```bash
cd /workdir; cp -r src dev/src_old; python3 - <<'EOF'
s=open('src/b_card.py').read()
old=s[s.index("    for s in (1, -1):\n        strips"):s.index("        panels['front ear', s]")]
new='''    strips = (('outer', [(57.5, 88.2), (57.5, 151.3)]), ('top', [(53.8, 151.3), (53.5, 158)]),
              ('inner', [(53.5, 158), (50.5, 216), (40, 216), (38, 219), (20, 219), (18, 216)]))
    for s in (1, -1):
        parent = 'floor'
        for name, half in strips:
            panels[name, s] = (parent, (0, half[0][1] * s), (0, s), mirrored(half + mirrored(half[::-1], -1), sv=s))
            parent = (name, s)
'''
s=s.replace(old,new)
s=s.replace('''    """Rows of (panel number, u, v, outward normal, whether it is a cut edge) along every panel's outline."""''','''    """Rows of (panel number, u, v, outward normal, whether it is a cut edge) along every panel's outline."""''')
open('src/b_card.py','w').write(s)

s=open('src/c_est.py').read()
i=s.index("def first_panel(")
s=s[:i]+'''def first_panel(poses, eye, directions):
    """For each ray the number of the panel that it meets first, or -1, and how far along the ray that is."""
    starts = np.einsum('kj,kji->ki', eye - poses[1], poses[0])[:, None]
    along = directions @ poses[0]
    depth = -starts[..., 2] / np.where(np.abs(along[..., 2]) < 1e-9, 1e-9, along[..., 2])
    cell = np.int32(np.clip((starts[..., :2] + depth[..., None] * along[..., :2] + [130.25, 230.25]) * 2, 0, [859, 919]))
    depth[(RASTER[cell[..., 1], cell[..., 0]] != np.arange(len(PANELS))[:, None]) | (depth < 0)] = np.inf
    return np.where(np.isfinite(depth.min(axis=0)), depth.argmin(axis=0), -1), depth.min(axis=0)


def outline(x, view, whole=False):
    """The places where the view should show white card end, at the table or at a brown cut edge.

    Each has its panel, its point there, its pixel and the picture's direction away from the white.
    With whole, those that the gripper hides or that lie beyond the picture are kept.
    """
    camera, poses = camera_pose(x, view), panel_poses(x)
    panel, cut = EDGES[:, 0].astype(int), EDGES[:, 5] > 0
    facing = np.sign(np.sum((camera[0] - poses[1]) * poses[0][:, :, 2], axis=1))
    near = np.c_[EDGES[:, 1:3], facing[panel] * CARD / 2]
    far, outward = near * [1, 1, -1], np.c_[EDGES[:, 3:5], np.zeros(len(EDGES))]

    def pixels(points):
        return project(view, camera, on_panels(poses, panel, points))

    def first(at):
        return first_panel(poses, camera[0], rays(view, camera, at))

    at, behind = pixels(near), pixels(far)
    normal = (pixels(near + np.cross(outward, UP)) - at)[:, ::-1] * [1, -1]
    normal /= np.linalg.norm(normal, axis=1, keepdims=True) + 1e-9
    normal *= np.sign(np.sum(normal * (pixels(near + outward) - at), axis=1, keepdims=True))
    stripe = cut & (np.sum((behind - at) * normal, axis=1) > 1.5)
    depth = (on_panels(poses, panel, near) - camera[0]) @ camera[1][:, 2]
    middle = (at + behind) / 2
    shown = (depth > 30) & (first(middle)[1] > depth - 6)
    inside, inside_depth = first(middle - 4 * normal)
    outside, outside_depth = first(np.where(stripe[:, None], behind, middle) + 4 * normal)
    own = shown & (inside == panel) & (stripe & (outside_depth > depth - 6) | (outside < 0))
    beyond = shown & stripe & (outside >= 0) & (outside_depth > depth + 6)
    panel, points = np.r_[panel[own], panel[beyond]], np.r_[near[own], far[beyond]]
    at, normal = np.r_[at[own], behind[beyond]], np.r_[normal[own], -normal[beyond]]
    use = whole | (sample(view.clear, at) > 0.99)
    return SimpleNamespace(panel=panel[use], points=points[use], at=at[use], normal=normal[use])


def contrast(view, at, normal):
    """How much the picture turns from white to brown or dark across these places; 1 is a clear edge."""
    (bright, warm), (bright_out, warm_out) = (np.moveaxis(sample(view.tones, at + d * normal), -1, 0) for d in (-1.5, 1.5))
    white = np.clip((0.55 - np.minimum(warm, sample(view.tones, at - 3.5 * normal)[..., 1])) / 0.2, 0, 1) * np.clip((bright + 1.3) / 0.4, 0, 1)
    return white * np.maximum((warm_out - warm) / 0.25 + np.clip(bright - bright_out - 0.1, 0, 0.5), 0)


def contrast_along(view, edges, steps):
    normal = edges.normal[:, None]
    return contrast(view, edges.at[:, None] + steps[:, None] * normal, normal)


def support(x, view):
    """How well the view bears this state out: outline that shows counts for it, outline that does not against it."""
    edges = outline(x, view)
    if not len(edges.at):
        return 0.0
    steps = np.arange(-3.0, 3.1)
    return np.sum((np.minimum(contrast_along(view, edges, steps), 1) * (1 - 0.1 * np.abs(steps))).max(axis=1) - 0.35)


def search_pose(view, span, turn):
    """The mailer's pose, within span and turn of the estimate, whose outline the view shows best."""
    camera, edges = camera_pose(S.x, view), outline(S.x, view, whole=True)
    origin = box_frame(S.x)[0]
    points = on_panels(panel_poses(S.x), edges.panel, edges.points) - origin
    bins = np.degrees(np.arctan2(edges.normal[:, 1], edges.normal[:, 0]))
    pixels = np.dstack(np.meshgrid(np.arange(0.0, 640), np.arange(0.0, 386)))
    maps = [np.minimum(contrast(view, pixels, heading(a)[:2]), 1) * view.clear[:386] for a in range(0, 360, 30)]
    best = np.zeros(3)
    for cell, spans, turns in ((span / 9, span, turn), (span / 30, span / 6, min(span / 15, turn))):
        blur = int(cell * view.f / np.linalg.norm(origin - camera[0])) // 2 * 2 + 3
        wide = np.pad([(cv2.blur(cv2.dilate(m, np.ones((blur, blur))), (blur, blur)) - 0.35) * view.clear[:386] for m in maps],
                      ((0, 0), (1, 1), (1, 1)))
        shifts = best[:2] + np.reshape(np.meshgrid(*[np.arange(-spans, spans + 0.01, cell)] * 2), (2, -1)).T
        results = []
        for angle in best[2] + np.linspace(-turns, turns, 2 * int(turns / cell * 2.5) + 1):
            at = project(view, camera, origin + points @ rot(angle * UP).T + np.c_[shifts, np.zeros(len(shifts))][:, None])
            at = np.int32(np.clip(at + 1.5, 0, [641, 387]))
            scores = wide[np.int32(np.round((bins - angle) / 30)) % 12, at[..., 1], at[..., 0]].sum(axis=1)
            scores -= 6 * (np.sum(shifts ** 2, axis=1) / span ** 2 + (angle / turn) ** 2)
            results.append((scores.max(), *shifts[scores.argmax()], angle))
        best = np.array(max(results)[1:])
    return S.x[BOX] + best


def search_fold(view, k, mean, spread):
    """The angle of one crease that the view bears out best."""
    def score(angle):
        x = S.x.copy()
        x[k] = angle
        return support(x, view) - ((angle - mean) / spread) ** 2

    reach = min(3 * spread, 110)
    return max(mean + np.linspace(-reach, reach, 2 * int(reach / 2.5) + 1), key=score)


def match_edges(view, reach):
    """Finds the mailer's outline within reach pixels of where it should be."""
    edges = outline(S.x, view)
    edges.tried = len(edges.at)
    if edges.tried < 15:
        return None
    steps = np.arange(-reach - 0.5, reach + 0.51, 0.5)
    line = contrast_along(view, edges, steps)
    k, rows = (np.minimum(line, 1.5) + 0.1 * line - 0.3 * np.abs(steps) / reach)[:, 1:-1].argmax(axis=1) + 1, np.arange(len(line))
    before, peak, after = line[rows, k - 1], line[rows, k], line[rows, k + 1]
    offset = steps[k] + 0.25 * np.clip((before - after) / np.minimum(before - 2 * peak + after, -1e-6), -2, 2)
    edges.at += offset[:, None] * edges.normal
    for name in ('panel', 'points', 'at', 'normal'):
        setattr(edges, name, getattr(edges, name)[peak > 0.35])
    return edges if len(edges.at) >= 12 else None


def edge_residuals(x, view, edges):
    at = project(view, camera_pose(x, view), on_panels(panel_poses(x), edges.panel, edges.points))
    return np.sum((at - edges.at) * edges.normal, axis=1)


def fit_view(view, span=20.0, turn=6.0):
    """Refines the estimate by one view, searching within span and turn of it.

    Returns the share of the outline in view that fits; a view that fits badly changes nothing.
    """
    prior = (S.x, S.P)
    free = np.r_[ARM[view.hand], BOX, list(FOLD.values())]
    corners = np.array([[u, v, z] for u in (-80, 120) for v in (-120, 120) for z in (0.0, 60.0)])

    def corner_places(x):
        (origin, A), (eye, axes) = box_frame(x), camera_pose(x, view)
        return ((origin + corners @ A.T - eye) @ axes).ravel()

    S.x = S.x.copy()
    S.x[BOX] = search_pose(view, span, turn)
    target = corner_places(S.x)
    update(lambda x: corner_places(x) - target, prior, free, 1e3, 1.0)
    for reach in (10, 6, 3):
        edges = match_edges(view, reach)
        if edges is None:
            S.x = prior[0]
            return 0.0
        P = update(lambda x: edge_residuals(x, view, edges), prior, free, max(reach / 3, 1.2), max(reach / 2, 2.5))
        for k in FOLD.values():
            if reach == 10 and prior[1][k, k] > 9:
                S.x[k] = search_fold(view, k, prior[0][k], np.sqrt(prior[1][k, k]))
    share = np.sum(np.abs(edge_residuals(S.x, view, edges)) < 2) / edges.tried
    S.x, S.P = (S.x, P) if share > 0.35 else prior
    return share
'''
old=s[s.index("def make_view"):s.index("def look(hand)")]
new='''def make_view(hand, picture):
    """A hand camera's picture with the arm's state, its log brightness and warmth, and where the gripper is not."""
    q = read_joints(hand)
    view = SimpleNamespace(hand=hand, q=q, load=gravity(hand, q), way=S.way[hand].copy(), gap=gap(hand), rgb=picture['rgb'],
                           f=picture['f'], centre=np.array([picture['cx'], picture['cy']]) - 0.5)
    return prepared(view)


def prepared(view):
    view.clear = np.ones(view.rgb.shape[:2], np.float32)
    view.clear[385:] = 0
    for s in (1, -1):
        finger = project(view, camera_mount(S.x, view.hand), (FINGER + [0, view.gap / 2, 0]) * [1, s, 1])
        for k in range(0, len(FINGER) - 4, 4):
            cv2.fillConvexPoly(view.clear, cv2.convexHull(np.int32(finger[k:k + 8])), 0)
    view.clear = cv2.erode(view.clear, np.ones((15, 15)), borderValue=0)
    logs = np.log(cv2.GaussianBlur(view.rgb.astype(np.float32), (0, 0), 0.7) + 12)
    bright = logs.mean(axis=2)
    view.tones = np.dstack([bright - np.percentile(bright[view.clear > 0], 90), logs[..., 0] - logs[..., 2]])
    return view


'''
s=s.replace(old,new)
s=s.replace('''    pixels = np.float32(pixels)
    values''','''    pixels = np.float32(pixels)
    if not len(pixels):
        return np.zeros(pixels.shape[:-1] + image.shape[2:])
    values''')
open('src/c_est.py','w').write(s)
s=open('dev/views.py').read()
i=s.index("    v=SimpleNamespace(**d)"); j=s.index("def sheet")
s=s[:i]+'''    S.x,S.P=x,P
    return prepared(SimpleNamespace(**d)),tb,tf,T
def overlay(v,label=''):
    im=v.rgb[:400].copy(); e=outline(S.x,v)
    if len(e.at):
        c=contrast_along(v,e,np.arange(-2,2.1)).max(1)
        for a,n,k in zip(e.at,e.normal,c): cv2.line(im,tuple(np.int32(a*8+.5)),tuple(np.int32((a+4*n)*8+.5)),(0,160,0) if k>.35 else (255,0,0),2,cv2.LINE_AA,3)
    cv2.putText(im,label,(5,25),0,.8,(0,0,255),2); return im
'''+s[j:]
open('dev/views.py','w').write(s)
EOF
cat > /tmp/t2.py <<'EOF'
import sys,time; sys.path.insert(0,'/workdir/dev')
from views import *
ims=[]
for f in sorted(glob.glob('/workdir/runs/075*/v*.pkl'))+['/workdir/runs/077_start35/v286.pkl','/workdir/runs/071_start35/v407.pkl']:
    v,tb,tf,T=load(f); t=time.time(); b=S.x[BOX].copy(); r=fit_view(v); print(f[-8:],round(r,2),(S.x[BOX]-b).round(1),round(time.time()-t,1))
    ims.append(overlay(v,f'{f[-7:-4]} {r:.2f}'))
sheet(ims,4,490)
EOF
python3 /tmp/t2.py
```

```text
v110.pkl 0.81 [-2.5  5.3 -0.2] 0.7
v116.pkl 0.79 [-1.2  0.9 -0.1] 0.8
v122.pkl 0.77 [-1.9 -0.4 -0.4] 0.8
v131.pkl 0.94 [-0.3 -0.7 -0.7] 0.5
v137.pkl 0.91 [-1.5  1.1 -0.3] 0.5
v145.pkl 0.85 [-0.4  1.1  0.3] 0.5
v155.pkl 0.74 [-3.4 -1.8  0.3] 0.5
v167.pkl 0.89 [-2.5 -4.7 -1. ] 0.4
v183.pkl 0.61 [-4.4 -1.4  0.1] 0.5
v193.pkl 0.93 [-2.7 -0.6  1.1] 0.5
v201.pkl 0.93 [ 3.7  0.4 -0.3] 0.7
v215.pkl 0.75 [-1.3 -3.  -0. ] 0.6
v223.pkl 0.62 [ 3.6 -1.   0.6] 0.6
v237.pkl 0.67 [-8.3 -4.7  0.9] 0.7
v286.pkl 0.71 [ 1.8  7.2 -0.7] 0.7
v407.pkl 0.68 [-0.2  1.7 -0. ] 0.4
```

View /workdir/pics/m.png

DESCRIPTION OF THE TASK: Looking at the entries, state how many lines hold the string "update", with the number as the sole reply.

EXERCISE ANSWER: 2